Carbohydrate-deficient transferrin (CDT, also known as desialotransferrin or asialotransferrin) is a laboratory test used to help detect heavy ethanol consumption.

==Test for alcohol consumption==
Carbohydrate-deficient transferrin is elevated in the blood of people with heavy alcohol consumption but elevated levels can also be found in a number of medical conditions. The limitations of the assay depend upon the methodology of the test. HPLC (High Performance Liquid Chromatography) can detect certain genetic variants and potential liver diseases affecting CDT.

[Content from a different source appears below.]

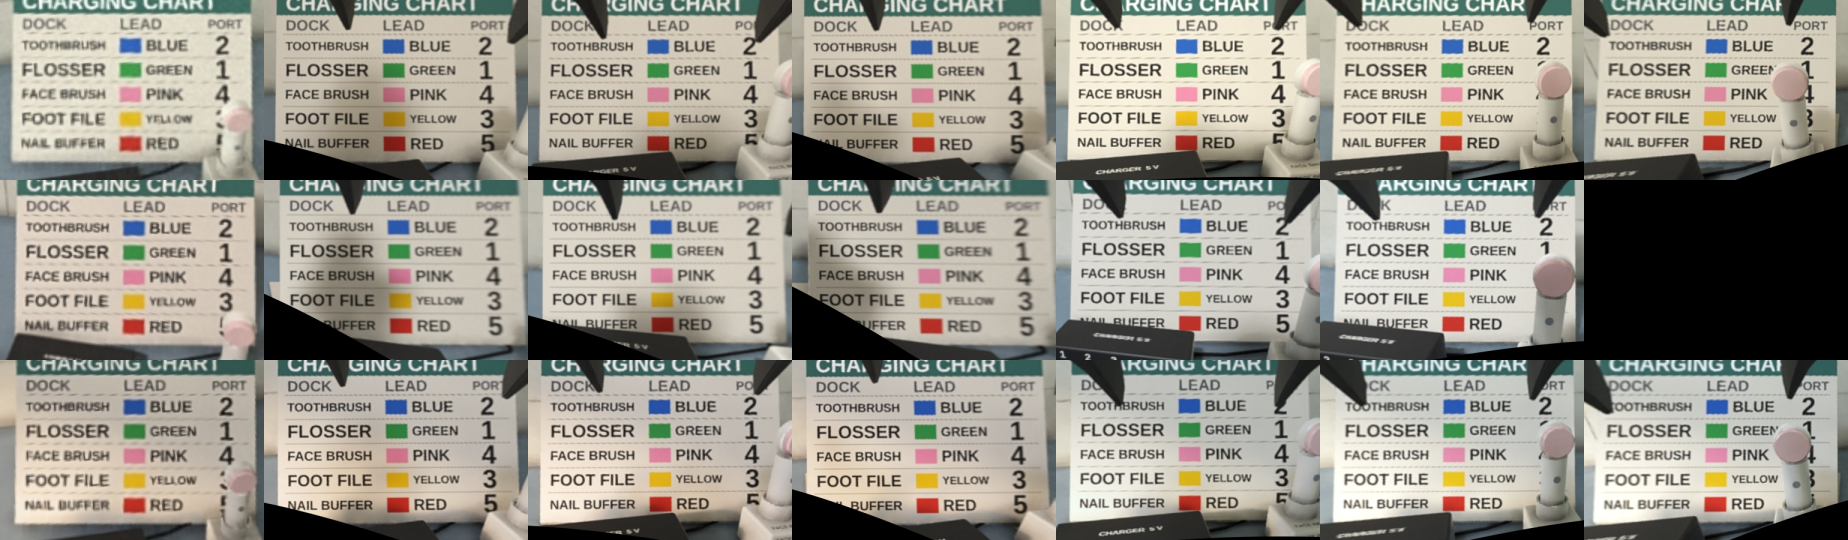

Used with other tests, such as gamma glutamyl transferase (GGT), aspartate aminotransferase (AST), and alanine aminotransferase (ALT), carbohydrate-deficient transferrin can be a useful tool in identifying problem drinking, such as alcohol use disorder. However, it is less sensitive than phosphatidylethanol (PEth) in detecting current regular alcohol consumption.

The ethanol conjugates called ethyl glucuronide and ethyl sulfate remain detectable for up to three days after ethanol consumption and are quite useful for detection of occult/denied alcohol use disorder. Both these substances are detectable clinically through urine drug testing by commercial toxicology labs.

CDT is measured by taking a sample of a patient's blood. Apparently healthy individuals with no or low reported alcohol consumption and a negative Alcohol Use Disorders Identification Test (AUDIT) will have a %CDT <1.7% (95th percentile for the social drinking population). Elevated levels of CDT suggest recent heavy alcohol consumption, especially if other liver-associated enzymes (such as GGT) are elevated. Although recent heavy alcohol use is most commonly associated with elevated CDT, certain rare liver disorders can also increase levels of CDT. CDT levels are less useful for detecting alcohol use disorder in people with other liver diseases.